Teaching Hospitals May Benefit From Schumer’s Likely Ascension in Leadership
Teaching hospitals have an ally in New York Sen. Charles E. Schumer and are likely to benefit if, as expected, he becomes the Senate’s next Democratic leader.
Schumer could leverage his newfound influence in Congress to increase medical education spending and Medicare payments to institutions.
Other niche health and consumer issues championed by Schumer could pick up steam should Senate Democrats elect him to succeed Minority Leader Harry Reid of Nevada, who is retiring at the end of 2016. Reid and other party leaders and many in the caucus have overwhelmingly endorsed Schumer, currently the Policy and Communications Committee chairman and a staunch defender of the 2010 health care law (PL 111-148, PL 111-152).
As the Senate’s No. 3 Democrat, Schumer has long been a vocal advocate for spending more on medical teaching programs and rural hospitals, and he has lead efforts in Congress to enhance money for graduate medical education, or GME. He has also backed legislation to increase the number of Medicare-supported residency positions.
At a Finance Committee hearing in February, Schumer criticized a proposal in the administration’s fiscal 2016 budget to reduce Medicare payments to teaching hospitals, citing concerns over a physician shortage. Federal GME funding partially reimburses teaching hospitals for training physicians in a residency program after medical school.
“I can’t even understand your logic here,” Schumer told Health and Human Services Secretary Sylvia Mathews Burwell.
Schumer often sharpens his focus to help hospitals in his own state. In December, he began pressing HHS to reimburse Bellevue Hospital in New York City and several other treatment centers in the Empire State for the millions they spent preparing for an Ebola outbreak. The fiscal 2015 appropriations bill (PL 113-235) included more than $5.4 billion in new funding for Ebola response efforts, and HHS is tasked with determining how to distribute $700 million of that sum to hospitals across the country. Bellevue treated New York’s only Ebola patient.
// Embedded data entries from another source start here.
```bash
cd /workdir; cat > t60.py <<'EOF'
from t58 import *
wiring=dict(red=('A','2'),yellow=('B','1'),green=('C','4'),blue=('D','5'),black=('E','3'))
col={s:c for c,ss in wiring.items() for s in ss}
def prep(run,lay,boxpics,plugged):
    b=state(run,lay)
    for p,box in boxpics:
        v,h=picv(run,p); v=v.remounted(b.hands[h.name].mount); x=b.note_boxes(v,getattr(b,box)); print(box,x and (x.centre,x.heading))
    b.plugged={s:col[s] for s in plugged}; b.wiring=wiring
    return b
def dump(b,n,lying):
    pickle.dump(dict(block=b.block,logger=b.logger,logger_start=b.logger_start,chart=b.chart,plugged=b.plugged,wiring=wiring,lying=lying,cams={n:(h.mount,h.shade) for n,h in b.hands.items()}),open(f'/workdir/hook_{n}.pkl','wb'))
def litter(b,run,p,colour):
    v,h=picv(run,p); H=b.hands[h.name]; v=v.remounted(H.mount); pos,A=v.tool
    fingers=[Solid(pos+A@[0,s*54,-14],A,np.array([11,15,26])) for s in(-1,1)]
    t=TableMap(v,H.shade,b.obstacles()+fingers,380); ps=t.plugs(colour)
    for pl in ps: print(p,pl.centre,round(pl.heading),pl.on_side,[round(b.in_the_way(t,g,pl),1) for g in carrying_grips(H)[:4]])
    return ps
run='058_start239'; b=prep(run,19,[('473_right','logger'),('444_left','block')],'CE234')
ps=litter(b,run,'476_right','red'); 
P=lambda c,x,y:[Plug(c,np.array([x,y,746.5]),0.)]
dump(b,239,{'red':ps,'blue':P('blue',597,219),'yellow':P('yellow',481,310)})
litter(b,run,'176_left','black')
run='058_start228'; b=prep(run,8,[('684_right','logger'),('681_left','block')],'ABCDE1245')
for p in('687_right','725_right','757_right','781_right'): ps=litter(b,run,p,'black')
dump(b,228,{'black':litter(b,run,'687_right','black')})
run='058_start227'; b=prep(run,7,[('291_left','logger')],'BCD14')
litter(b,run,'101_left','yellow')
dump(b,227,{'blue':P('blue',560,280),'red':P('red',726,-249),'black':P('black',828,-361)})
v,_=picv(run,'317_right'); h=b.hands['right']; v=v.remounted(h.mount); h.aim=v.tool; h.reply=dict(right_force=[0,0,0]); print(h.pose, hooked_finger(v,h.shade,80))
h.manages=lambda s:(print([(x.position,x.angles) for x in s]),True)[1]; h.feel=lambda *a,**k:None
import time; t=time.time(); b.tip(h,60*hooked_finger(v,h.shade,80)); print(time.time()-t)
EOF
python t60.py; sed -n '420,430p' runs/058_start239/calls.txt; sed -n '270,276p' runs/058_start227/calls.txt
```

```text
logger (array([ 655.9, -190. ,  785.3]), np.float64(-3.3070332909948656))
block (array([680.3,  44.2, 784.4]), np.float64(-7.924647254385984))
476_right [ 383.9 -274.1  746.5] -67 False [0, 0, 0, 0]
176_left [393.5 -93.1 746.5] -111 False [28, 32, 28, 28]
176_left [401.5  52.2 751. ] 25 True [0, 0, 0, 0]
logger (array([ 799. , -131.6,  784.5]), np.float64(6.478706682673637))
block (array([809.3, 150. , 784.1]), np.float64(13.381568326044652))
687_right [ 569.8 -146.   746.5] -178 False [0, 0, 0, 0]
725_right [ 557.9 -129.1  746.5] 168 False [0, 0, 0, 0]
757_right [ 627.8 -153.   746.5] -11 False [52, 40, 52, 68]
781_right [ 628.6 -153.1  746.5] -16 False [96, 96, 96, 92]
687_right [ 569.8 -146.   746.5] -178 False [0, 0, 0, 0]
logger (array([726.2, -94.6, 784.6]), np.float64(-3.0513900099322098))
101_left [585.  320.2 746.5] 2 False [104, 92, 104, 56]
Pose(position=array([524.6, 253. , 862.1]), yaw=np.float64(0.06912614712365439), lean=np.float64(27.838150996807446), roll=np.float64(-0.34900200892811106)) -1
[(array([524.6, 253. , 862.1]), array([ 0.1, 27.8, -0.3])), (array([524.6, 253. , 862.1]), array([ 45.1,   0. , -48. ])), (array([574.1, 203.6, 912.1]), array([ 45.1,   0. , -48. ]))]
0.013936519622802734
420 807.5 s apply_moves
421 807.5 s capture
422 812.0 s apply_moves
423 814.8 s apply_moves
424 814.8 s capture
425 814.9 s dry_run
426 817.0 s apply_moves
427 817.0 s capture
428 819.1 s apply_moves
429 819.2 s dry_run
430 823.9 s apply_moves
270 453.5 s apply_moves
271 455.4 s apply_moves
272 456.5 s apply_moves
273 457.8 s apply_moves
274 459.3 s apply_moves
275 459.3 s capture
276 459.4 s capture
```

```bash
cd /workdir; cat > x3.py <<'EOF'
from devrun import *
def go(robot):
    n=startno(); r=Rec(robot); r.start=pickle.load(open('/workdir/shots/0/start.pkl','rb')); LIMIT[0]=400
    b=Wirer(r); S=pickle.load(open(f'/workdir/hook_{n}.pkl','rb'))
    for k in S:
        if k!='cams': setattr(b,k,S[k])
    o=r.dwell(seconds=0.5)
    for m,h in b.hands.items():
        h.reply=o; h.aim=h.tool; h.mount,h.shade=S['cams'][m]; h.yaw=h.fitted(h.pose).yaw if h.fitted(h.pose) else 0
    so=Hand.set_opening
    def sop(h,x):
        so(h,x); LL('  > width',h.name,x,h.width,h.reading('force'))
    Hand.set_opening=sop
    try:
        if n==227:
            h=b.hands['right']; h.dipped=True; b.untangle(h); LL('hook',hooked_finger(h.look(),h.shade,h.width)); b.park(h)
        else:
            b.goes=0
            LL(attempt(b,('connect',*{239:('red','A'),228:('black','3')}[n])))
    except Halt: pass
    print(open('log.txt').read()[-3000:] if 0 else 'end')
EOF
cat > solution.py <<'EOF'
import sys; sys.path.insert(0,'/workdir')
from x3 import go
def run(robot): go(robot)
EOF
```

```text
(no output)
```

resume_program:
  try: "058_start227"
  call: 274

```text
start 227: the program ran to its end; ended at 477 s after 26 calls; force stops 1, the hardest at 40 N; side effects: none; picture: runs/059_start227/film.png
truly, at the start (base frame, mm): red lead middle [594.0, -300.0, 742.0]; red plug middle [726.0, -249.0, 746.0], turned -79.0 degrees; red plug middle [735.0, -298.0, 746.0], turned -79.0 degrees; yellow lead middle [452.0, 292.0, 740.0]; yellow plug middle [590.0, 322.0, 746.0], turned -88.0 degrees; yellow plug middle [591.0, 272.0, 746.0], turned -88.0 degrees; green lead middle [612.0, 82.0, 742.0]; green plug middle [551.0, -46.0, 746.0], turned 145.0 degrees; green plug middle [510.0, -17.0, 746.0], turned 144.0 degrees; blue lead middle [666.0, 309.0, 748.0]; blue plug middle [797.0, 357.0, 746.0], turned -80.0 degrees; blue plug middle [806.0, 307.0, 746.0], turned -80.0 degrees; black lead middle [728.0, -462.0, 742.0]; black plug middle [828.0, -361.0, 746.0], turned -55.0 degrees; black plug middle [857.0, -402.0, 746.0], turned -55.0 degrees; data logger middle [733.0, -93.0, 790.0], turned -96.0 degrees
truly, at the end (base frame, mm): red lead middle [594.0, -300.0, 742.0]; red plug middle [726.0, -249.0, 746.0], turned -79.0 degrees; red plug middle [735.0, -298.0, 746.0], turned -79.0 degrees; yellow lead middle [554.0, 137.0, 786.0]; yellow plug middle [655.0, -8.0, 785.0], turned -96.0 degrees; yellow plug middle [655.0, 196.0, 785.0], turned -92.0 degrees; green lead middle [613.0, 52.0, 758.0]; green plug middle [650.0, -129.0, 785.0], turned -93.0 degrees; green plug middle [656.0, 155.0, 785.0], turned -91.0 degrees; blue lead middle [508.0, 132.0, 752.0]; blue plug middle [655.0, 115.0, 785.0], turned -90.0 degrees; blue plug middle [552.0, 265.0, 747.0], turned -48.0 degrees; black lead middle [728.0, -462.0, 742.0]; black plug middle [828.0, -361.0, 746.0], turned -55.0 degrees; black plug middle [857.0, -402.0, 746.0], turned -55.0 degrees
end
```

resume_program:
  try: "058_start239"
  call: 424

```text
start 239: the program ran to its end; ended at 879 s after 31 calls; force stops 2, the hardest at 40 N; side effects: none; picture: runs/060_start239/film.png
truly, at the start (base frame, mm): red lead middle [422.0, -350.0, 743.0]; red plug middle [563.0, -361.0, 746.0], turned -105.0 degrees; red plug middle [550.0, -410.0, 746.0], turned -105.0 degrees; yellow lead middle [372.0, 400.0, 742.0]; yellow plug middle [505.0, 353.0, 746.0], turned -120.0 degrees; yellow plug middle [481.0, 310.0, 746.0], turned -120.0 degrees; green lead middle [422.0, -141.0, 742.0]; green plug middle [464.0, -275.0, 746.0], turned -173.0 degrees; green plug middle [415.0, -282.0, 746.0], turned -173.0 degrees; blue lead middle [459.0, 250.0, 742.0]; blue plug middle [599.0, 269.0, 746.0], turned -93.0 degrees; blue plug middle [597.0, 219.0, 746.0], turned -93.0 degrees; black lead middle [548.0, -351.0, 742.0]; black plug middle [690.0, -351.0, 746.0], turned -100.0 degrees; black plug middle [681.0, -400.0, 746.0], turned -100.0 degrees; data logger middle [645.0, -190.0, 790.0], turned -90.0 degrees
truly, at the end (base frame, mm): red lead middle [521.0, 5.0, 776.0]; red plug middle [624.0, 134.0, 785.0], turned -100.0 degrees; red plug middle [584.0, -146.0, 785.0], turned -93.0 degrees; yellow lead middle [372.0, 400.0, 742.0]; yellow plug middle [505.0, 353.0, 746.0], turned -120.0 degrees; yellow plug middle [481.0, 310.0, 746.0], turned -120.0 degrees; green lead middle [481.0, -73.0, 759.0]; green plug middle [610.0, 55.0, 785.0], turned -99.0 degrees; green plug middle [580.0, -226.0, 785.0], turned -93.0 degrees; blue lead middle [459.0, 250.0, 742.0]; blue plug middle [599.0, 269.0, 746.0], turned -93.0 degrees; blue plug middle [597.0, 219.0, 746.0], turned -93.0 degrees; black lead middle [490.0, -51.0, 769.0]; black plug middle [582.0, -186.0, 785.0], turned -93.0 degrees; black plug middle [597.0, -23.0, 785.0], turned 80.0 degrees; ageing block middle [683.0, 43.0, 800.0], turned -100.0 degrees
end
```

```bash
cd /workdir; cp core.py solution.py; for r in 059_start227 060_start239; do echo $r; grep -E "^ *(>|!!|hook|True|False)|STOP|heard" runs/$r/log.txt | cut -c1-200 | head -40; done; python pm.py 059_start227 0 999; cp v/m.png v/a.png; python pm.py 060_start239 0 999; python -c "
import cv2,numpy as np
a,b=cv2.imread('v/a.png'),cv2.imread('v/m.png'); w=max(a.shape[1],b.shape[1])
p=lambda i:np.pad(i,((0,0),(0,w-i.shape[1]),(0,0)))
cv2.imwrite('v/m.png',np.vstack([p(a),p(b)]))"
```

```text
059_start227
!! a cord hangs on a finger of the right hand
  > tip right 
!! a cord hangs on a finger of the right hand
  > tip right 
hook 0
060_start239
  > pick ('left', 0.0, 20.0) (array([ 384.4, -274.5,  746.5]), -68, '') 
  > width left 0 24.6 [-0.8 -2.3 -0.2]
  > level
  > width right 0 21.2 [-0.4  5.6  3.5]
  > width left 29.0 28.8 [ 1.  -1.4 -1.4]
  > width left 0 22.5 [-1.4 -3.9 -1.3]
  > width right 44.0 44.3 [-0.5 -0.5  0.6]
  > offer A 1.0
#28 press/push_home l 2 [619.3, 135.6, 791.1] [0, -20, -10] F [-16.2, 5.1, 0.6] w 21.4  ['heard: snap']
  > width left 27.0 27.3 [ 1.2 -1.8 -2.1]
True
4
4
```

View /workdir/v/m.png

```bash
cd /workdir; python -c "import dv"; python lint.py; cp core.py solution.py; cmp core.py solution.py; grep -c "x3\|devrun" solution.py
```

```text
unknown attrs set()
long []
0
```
“All of the state’s hospitals quickly and meticulously answered the call of duty to handle the Ebola threat … they cannot be left behind when it comes to being reimbursed for this critical, but expensive work,” Schumer said at the time. “The costs of being prepared have been extremely high in order to ready for a potential patient.”
Last month, Schumer joined fellow New York Democrats Sen. Kirsten Gillibrand and Rep. Nita M. Lowey in urging the Federal Emergency Management Agency to grant $5 million to a hospital in Mount Kisco, N.Y., to upgrade its power grid in the wake of Superstorm Sandy, so that the facility is prepared for future storms.
Medical Hub
Schumer’s concern for hospitals is understandable. New York is home to some of the largest and most prestigious medical education programs in the nation. Teaching hospitals in the region are estimated to train 1 out of every 7 doctors in the country, according to the most recent figures from the Greater New York Hospital Association.
“Both the American Hospital Association and the Association of American Medical Colleges have always looked to the senator, as we have, for taking on some tough issues at the national level and providing a guiding light,” the New York hospital group’s president, said Kenneth E. Raske. “His passion on graduate medical education is known throughout the land.”
Raske added that he and Schumer “speak fairly frequently” and he said the lawmaker is “very mindful of a lot of health care issues.”
In a testament to Schumer’s strong ties to hospitals in the state, employees and executives at the New York University Langone Medical Center gave more to him in the 2014 election cycle than to any other candidate. Total NYU donations to Schumer, the former chairman of the Democratic Senatorial Campaign Committee, were $65,075, according to the nonpartisan Center for Responsive Politics — the seventh largest contribution total he received that campaign cycle.
Schumer’s calls for boosting hospital funding and expanding graduate medical education are likely to be amplified if he ascends to the top Democratic spot and gains more influence over the chamber’s agenda, albeit not the influence Reid enjoyed during eight years as majority leader, from 2007 through 2014.
Beyond hospitals, Schumer has weighed in on a host of health and consumer issues, including banning the caffeinated alcoholic beverage Four Loko. Most recently, he has set his sights on prohibiting a powdered alcohol. He routinely sponsors legislation to curb underage drinking, calls attention to the dangers of liquid detergent pods and backs greater privacy protections for fitness device wearers.
“If good fortune is that [Schumer] does become the next leader, I think the country will be very well-served,” Raske said.